En "agissant massivement par la grève", "les cheminots ont clairement exigé" un "changement de cap", a souligné la CGT, premier syndicat de l'entreprise publique, dans un communiqué.
L'appel lancé aux 150 000 salariés de la SNCF par la CGT, l'Unsa et SUD Rail, rejoints par FO et FiRST (non représentatifs), a cependant été moins suivi que le 13 juin. Cette fois, la CFDT, quatrième syndicat, ne s'était pas associée au mouvement.

Selon la direction, 23,7% du personnel ont débrayé (42,4% des agents de conduite et 47,5% des contrôleurs).
Pour sa part, la CGT comptabilisait 33% de grévistes, toutes catégories confondues, et 50% chez les agents de terrain (accueil en gare, conducteurs, contrôleurs...).
Les taux accusent un "recul significatif" par rapport à juin, a observé auprès de l'AFP François Nogué, directeur général délégué chargé de la cohésion et des ressources humaines du groupe SNCF.

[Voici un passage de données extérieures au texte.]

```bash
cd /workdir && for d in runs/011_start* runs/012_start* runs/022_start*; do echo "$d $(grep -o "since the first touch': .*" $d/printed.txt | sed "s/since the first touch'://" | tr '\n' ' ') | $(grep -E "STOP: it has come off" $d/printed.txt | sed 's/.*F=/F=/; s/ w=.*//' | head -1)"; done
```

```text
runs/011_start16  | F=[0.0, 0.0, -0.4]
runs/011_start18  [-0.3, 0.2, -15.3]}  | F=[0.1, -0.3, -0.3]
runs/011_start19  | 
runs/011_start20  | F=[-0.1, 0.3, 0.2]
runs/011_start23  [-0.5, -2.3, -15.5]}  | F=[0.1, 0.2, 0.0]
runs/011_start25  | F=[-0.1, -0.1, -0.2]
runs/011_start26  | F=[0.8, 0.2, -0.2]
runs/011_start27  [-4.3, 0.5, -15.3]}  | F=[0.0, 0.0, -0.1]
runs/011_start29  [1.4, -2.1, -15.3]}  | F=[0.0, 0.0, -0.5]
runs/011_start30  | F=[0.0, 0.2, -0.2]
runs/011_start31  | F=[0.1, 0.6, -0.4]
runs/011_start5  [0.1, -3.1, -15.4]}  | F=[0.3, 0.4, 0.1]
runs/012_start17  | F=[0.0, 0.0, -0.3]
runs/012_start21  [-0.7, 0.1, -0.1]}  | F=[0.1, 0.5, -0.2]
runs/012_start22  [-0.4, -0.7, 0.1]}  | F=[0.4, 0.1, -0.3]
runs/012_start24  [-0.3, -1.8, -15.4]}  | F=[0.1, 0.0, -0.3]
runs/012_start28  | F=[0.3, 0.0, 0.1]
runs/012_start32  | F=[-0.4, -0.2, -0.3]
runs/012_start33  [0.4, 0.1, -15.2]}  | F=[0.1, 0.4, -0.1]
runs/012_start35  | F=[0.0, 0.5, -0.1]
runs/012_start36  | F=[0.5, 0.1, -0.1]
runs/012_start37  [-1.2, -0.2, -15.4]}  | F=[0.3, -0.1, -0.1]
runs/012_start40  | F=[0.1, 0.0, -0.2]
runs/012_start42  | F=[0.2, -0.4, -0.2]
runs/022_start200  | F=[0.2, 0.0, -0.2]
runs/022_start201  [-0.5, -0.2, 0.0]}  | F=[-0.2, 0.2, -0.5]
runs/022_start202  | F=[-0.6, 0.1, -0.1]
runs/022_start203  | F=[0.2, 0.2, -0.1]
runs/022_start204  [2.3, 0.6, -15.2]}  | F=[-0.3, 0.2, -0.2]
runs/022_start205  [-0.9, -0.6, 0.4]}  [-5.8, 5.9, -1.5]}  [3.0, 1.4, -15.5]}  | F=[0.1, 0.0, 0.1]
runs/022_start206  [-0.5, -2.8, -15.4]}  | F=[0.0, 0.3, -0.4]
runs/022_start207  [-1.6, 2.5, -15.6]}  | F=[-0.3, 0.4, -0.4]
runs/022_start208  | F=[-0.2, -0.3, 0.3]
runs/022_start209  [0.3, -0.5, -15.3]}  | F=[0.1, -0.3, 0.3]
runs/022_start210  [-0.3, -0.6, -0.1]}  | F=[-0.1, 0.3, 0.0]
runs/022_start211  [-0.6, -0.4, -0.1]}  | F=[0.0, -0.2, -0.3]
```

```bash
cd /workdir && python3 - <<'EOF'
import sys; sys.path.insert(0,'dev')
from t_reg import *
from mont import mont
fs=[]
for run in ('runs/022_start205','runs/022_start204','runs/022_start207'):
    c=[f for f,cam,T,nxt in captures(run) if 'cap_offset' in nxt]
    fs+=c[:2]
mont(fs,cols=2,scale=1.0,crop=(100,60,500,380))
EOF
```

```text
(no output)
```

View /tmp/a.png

Le précédent mouvement du 13 juin avait mobilisé en moyenne 33,2% des cheminots (68,6% des agents de conduite et 70,4% des contrôleurs), selon les chiffres de la direction, 47,3% selon la CGT.


Appel à la reconductibilté 

Pour SUD-Rail, "les cheminots ont clairement lancé un ultimatum". Le syndicat appelle maintenant les autres organisations à "construire dans l'unité un mouvement reconductible". Ce qui est aujourd'hui exclu pour l'Unsa, a indiqué son secrétaire général Marc Baucher qui compte pousser des amendements à l'Assemblée nationale et au Sénat pour modifier le projet de loi.

"Notre entreprise est malade et la réforme du gouvernement ne va rien améliorer", a déclaré l'un de ses représentants Guy Rymarczyk devant la gare de Brétigny-sur-Orge (Essonne), où environ 80 cheminots s'étaient rassemblés, cinq mois après le déraillement du 12 juillet 2013 qui a fait sept morts.


Trafic "conforme" aux prévisions

Plus limitées qu'en juin, les perturbations du 12 décembre ont tout de même entraîné un lot de désagréments pour des milliers de voyageurs, qui ont dû reporter leur voyage ou prévoir des temps de transport plus longs.   
Selon la SNCF, "le service garanti" annoncé a été "tenu conformément aux prévisions", soit sept trains sur dix sur les grandes lignes (six sur dix pour les TGV).
En moyenne, six TER sur 10 circulaient et un Intercités sur deux, avec de grandes disparités selon les régions.
 
En Ile-de-France, la situation était compliquée sur les lignes C, D et E du RER, avec 1 train sur 2. Seule la ligne A fonctionnant normalement. Le RER B était le plus affecté avec seulement une liaison sur quatre assurée dans sa portion Nord. Gare du Nord, où l'interconnexion RATP-SNCF n'était pas assurée, les trains étaient bondés.